Non-Qualified Deferred Compensation Plan
We permit our named executive officers and other key employees to elect to receive a portion of their
compensation reported in the "Fiscal Years 2011 -- 2013 Summary Compensation Table" on a deferred basis
under our Deferred Compensation Plan. Under the plan, each participant may elect to defer a maximum of 80%
of his or her eligible compensation that may be earned during the year under our ICP.
Under the plan, we are permitted to make additional discretionary contributions with respect to amounts
deferred under the plan. We did not make any discretionary contributions during fiscal 2013. In addition, we
have not in the past made any discretionary contributions under the Deferred Compensation Plan to any of our
current named executive officers.
For cash amounts deferred under the plan, the participant may elect one or more measurement funds to be
used to determine investment gains or losses to be credited to his or her account balance, including certain
mutual funds. Amounts may be deferred until a specified date, retirement, disability or death. At the participant's
election, compensation deferred until retirement or death may be paid as a lump sum or in installments over five,
ten, fifteen or twenty years. If the participant's employment terminates before the participant qualifies for
retirement, including due to disability, the participant's deferred compensation balance will be paid in a single
lump sum upon termination.
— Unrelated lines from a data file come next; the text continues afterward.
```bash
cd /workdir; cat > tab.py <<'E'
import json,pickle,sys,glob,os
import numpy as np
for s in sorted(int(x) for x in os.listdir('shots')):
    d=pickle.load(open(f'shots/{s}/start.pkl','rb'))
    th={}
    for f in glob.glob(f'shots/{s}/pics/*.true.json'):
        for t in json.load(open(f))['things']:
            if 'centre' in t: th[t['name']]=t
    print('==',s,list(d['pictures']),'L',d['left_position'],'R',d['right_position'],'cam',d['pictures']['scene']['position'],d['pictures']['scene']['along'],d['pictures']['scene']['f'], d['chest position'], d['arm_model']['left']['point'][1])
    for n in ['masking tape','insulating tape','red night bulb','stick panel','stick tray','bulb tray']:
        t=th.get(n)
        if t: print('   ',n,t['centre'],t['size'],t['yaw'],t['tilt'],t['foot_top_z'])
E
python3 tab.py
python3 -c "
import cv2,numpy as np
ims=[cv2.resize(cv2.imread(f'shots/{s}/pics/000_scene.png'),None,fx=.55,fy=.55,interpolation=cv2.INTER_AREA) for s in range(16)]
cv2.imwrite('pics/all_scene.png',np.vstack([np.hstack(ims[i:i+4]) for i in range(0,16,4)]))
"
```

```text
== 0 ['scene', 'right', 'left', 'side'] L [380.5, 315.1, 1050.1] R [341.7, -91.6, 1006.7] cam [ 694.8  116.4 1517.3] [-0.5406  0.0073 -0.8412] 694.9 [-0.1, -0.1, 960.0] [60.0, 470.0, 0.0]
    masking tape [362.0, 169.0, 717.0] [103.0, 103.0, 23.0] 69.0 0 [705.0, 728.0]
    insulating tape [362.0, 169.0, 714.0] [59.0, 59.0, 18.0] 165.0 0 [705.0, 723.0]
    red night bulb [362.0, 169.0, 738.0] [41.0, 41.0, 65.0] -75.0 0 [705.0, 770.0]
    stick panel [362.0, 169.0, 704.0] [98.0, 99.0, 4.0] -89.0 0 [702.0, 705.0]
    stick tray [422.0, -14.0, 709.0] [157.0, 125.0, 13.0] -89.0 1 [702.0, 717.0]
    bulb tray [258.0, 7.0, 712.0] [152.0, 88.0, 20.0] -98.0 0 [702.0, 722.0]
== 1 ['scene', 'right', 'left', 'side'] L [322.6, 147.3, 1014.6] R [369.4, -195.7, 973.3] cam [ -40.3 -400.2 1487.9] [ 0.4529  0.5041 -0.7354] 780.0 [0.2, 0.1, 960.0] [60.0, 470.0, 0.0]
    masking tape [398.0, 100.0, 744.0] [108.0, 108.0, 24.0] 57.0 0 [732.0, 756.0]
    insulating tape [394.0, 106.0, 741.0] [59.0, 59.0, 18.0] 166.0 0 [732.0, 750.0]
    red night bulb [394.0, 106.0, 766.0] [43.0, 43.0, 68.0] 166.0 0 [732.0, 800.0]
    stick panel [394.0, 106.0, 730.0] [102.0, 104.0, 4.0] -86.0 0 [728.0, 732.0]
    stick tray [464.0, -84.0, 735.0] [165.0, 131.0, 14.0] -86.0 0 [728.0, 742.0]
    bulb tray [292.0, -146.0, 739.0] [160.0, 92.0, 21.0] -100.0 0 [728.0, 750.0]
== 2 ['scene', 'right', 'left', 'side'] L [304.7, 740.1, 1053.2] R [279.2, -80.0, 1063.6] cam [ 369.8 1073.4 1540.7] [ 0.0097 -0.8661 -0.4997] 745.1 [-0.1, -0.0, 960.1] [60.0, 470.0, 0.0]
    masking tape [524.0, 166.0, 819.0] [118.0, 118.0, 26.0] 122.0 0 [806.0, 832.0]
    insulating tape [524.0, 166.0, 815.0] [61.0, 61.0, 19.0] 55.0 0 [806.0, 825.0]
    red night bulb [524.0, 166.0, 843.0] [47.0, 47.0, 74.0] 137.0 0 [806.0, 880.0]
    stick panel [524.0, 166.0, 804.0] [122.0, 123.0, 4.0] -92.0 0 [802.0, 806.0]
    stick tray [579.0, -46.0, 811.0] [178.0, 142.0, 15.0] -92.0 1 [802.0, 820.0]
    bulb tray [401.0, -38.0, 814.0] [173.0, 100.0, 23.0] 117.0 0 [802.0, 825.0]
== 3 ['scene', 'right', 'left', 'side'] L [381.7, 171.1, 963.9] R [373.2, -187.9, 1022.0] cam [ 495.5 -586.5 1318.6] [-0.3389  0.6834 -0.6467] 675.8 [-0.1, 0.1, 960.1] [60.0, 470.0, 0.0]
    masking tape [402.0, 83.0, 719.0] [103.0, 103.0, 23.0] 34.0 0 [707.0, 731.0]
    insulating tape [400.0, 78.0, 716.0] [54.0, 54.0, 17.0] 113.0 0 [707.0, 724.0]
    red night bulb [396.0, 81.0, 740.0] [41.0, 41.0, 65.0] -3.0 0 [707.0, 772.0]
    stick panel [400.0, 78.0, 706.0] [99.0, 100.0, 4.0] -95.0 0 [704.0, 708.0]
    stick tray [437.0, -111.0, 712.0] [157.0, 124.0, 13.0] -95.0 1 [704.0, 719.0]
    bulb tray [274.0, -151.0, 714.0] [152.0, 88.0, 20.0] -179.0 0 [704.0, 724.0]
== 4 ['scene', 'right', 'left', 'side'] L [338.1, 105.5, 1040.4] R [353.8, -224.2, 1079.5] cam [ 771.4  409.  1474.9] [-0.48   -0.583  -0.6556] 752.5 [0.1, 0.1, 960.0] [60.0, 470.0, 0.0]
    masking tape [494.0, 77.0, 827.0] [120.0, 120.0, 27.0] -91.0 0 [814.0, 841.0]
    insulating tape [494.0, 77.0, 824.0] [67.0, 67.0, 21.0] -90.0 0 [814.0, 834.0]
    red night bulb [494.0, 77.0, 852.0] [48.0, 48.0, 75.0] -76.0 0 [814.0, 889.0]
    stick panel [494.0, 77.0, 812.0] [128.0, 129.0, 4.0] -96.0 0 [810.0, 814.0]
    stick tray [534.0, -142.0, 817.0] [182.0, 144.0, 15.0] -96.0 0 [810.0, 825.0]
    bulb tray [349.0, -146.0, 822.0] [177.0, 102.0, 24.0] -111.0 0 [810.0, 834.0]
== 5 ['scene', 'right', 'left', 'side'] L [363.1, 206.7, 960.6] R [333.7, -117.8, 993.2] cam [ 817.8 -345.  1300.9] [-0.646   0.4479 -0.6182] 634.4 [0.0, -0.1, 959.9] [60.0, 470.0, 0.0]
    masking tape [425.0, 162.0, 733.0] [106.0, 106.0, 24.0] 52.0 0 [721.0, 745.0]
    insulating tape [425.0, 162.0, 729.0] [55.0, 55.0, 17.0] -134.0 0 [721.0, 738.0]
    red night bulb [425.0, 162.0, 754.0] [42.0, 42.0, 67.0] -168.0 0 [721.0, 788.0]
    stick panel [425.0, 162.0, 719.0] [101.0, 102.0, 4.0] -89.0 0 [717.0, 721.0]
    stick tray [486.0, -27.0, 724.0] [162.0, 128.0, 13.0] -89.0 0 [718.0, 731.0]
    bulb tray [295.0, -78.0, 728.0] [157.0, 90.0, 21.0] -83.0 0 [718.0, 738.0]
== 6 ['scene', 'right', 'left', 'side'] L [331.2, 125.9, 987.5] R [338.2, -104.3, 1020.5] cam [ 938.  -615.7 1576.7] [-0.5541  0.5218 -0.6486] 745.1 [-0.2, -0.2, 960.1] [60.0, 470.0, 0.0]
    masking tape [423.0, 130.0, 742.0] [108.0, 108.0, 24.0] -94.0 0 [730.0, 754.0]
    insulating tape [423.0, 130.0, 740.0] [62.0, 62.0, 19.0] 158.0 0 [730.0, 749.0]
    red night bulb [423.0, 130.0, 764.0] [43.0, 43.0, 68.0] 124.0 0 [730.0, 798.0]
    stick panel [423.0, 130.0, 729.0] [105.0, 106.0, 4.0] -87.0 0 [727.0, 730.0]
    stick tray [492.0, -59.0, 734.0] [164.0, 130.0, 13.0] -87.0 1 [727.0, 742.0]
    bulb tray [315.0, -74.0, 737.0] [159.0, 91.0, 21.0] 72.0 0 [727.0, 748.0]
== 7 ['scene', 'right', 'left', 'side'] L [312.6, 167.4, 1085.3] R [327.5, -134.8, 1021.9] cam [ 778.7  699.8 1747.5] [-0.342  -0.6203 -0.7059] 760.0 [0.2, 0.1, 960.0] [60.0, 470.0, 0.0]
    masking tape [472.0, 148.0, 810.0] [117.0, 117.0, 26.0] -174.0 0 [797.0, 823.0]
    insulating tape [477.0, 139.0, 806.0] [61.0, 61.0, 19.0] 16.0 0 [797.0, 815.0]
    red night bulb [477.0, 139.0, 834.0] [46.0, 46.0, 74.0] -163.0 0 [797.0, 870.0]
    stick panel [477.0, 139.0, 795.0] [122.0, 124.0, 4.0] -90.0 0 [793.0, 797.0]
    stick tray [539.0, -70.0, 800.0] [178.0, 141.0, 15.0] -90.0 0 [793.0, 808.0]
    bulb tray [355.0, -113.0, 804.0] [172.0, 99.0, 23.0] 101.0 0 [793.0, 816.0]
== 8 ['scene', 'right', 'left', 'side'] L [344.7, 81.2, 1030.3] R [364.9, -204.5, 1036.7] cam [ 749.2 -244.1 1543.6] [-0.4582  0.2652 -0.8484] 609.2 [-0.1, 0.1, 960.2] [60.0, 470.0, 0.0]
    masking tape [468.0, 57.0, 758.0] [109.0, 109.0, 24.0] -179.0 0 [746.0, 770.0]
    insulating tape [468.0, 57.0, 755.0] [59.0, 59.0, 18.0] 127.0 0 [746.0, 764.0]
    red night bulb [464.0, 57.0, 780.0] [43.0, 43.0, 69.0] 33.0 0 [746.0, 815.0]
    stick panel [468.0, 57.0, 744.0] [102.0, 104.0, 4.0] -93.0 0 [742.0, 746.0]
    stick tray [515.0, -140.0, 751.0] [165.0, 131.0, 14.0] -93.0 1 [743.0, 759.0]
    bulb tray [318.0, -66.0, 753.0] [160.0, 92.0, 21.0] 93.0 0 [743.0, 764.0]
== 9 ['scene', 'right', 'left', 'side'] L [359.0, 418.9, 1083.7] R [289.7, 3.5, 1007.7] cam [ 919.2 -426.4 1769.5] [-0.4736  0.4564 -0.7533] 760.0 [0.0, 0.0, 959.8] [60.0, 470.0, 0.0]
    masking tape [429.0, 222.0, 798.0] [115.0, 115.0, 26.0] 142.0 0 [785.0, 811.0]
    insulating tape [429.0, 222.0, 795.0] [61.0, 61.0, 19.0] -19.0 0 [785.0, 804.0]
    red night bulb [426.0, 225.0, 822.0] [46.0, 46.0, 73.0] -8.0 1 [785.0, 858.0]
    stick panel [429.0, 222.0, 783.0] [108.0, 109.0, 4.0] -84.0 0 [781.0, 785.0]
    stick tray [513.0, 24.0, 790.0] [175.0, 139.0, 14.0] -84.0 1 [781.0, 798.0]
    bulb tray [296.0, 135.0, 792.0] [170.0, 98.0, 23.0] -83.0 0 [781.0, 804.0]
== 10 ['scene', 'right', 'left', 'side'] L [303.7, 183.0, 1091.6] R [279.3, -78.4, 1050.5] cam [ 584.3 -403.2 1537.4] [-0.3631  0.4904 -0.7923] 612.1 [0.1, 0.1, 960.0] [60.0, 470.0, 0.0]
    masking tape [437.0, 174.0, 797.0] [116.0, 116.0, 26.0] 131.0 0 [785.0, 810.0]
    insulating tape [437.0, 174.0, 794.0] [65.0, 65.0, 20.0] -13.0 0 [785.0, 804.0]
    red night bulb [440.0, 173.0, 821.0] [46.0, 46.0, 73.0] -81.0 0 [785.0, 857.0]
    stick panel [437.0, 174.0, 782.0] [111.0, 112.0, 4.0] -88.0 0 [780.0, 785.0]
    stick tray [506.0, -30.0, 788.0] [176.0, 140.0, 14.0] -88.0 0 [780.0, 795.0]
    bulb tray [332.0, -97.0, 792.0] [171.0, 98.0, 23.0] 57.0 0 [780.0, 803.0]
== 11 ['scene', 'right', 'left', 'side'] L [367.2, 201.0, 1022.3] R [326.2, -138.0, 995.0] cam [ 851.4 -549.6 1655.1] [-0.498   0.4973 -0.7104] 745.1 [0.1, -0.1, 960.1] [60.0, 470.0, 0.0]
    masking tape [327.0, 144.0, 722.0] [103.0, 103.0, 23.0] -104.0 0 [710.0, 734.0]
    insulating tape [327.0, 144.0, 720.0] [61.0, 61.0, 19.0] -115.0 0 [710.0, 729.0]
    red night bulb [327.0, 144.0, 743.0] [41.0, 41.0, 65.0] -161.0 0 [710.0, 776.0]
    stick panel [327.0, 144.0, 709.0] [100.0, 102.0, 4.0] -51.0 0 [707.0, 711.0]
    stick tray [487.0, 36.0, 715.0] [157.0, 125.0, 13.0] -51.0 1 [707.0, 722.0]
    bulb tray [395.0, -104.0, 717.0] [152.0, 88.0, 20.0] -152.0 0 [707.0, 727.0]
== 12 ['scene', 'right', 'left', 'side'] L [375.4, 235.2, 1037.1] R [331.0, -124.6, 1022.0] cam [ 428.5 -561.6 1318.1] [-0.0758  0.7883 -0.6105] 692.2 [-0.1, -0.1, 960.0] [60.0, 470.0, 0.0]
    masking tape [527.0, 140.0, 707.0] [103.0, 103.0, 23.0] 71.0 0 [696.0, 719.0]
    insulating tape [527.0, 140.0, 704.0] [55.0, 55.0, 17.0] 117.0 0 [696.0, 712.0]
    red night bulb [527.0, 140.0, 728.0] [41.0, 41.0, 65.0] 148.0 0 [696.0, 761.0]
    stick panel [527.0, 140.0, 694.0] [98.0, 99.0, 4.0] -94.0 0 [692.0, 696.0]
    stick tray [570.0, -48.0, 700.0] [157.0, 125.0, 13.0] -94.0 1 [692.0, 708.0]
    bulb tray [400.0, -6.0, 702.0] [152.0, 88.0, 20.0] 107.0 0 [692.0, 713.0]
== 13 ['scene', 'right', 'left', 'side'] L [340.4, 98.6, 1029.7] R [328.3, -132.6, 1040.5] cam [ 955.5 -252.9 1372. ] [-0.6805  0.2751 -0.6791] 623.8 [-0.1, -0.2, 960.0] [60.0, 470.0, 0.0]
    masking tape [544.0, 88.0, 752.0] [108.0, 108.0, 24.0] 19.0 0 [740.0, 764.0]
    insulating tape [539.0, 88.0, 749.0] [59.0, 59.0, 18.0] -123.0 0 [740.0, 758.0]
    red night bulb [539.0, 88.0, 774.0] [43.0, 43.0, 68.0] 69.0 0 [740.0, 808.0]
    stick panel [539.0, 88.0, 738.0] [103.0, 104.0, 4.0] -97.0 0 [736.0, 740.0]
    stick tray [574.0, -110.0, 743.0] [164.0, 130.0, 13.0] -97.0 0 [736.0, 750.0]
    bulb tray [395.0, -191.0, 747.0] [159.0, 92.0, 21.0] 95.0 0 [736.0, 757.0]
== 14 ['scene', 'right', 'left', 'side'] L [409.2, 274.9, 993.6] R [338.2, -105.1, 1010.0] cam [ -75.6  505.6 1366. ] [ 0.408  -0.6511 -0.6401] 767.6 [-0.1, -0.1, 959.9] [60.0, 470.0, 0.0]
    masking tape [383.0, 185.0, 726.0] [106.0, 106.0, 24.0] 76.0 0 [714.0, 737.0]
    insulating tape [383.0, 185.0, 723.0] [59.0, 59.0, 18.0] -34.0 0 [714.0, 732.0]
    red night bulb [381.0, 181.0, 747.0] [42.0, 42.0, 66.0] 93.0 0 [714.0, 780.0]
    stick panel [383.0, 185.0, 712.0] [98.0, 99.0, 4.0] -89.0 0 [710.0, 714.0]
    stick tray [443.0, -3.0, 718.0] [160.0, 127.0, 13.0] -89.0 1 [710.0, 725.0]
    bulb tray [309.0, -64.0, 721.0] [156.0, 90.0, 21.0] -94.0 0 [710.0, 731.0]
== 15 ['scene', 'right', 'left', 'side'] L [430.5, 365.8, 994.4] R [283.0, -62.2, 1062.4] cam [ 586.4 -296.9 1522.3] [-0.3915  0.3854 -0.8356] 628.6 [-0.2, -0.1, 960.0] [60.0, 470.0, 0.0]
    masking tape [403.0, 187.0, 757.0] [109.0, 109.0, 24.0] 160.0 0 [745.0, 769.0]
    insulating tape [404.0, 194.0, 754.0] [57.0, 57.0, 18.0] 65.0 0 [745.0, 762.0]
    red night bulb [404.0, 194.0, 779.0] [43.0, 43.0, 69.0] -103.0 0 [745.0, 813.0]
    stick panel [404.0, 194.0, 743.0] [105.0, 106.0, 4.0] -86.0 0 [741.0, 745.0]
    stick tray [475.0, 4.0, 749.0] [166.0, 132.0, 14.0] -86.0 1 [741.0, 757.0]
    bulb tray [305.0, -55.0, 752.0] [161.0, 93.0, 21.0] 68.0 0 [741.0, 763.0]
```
Emergency hardship withdrawals are also permitted under the plan.
Under our Deferred Compensation Plan, we also permit the named executive officers and other key
employees to defer receipt of any RSUs awarded under our 2004 Performance Incentive Plan beyond the vesting
date of the award. A participant can elect to defer receipt of RSUs until a specified date, retirement, disability or
death, as described above. If a participant makes an election to defer RSUs, the participant will receive a
distribution with respect to the RSUs (including any stock units credited as dividend equivalents) in an equivalent
number of shares of our common stock in accordance with the participant's deferral election.